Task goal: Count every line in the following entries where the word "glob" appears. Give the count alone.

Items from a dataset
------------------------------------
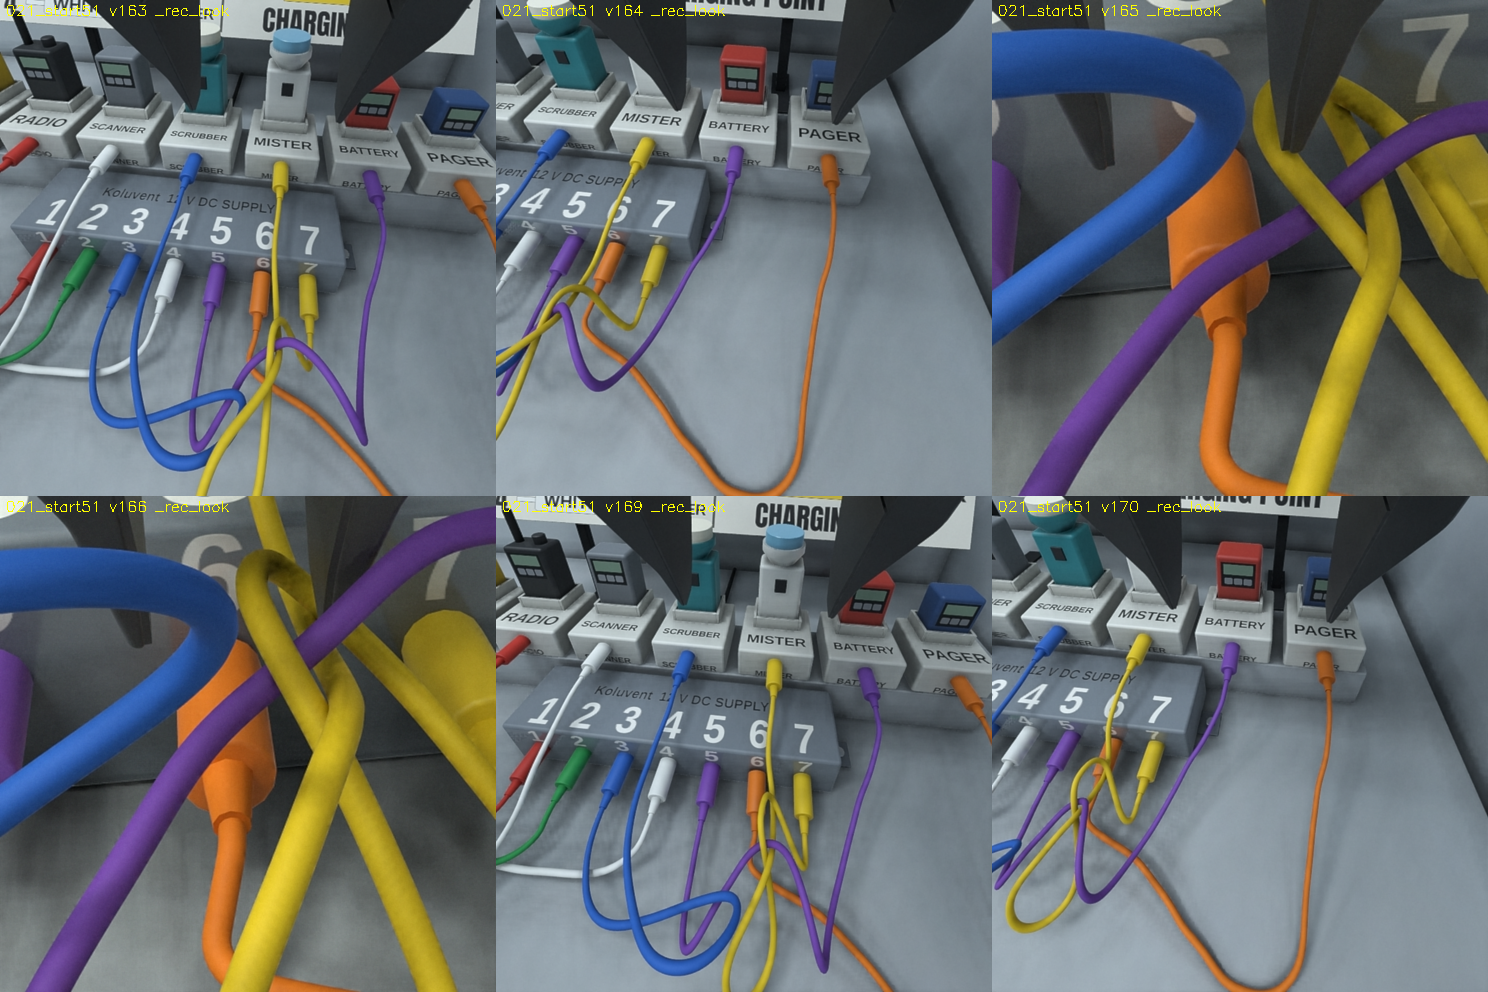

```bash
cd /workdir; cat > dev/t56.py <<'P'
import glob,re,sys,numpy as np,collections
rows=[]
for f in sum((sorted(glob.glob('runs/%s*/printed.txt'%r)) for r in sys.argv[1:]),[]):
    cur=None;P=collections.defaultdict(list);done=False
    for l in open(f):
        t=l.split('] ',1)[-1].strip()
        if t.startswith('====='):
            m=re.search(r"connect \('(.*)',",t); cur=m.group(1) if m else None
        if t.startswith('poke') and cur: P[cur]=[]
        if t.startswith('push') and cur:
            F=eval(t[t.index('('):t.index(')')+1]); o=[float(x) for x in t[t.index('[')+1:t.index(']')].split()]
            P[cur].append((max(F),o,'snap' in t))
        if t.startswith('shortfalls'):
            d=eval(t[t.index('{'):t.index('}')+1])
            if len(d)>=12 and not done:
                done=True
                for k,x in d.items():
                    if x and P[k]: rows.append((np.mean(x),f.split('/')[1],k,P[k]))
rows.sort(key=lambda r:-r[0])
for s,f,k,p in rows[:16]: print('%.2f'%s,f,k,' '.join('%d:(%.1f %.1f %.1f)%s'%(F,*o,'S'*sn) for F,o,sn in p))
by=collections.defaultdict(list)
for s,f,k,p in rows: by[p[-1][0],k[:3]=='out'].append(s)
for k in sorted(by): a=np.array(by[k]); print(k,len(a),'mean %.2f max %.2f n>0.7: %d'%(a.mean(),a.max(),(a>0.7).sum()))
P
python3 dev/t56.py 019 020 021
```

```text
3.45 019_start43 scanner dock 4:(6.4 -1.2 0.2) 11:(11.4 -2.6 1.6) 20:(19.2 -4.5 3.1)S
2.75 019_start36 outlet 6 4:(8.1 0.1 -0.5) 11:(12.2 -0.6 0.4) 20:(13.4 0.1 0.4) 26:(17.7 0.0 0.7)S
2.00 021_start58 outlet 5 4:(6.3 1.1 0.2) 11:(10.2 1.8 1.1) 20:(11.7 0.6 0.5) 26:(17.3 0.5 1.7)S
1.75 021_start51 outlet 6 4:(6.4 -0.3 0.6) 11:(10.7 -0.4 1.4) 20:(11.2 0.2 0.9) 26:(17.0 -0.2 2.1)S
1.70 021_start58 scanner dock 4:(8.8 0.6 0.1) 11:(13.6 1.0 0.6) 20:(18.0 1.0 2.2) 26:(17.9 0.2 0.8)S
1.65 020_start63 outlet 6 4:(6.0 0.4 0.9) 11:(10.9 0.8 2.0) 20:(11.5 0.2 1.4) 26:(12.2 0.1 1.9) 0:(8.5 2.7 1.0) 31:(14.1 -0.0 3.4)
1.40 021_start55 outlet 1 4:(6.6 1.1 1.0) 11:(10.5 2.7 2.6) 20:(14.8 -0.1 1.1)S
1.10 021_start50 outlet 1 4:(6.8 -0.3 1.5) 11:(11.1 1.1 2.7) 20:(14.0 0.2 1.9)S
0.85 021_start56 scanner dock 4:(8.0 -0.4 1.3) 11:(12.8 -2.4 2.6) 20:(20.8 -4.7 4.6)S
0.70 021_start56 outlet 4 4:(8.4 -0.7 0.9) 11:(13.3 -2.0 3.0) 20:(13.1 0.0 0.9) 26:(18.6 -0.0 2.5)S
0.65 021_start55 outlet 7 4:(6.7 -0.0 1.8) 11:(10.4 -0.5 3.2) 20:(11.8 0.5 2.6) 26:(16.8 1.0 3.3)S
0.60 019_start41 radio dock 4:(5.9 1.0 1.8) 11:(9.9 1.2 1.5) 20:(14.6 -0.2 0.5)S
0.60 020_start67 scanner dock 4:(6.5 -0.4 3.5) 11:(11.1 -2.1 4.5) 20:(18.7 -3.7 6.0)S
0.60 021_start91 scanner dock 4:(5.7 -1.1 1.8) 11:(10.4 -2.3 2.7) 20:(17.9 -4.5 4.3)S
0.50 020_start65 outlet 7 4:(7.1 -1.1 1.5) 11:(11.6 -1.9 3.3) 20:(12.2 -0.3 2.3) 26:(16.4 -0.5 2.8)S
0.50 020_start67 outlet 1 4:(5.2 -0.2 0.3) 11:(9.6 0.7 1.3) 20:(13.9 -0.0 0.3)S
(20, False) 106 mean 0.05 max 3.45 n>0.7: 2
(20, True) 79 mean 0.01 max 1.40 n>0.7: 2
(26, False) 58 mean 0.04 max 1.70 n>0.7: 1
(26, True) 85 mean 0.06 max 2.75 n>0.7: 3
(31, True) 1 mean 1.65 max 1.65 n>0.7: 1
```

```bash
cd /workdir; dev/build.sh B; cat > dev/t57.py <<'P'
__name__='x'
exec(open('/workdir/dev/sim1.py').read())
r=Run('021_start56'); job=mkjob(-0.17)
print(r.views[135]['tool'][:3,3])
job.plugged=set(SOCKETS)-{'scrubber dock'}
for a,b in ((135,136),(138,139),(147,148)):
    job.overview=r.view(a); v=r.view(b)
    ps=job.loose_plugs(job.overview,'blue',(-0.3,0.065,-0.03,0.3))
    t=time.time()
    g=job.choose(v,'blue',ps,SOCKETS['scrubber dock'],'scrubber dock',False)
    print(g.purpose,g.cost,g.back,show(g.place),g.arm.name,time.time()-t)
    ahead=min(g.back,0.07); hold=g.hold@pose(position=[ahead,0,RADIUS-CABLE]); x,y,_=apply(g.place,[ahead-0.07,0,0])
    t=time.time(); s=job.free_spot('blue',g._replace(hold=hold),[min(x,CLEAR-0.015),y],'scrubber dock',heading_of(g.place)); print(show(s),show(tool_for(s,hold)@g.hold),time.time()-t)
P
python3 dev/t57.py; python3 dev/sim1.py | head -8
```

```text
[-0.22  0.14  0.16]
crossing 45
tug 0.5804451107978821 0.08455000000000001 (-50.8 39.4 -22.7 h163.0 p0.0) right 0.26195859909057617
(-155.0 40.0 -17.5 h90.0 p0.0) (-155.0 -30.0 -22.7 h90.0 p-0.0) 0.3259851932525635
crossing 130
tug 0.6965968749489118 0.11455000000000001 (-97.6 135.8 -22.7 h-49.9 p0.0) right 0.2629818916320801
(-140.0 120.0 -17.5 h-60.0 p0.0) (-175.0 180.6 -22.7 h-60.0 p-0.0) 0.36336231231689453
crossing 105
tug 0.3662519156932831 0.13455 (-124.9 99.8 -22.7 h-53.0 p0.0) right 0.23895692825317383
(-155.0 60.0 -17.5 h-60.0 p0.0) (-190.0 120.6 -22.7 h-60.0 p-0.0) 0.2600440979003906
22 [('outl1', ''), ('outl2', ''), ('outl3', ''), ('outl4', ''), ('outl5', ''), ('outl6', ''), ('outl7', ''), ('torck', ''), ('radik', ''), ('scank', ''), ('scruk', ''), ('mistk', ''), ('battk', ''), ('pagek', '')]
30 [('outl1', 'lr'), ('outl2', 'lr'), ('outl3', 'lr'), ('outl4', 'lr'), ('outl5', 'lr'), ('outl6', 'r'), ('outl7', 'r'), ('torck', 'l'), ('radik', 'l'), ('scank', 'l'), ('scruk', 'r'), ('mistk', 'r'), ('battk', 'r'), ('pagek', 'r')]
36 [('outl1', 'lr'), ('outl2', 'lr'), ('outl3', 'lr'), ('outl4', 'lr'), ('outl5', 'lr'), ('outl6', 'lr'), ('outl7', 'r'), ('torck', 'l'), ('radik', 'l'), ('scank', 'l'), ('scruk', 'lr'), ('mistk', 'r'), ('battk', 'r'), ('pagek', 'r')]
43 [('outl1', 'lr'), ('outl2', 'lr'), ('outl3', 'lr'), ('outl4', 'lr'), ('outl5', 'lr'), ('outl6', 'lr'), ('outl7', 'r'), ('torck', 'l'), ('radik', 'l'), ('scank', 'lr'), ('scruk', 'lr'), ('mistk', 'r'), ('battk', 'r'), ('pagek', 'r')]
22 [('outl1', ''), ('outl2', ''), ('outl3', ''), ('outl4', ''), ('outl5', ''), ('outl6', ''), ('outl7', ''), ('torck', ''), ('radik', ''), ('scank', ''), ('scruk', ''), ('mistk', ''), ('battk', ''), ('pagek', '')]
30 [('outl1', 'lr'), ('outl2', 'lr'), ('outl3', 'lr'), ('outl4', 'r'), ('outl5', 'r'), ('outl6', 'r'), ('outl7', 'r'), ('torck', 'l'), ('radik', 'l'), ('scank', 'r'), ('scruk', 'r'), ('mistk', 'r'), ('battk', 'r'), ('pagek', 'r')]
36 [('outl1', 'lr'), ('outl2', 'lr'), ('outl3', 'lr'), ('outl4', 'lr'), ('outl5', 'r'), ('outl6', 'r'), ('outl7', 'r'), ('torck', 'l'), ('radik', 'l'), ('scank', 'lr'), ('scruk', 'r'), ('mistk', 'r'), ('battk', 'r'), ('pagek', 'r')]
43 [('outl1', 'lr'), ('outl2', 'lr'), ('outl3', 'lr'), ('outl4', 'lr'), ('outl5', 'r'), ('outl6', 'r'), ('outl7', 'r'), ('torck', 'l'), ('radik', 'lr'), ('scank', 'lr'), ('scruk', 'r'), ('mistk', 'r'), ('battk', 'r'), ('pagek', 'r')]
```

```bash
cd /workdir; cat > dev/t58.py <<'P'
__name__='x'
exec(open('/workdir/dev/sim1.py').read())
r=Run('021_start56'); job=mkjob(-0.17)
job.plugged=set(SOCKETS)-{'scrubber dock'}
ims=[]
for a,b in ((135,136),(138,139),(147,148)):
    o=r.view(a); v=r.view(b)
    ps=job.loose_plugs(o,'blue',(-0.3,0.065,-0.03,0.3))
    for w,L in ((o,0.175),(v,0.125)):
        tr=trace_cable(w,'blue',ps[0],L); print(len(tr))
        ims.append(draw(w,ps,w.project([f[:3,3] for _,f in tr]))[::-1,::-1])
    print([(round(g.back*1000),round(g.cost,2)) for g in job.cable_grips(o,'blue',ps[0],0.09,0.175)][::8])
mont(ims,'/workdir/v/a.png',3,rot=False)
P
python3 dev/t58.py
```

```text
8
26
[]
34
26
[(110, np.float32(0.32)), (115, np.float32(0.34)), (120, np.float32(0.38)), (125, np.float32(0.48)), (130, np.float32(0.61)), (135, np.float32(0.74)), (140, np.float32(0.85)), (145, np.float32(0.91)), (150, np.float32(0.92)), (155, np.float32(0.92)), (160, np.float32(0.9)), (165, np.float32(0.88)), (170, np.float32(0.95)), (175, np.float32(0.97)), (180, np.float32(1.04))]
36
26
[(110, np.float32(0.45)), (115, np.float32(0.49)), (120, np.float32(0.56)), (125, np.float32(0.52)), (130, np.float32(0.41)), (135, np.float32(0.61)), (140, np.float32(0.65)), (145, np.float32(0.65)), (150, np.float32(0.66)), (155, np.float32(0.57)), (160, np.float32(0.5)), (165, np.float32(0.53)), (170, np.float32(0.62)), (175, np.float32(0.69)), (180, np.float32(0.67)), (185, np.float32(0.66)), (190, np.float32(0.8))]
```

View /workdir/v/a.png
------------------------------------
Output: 2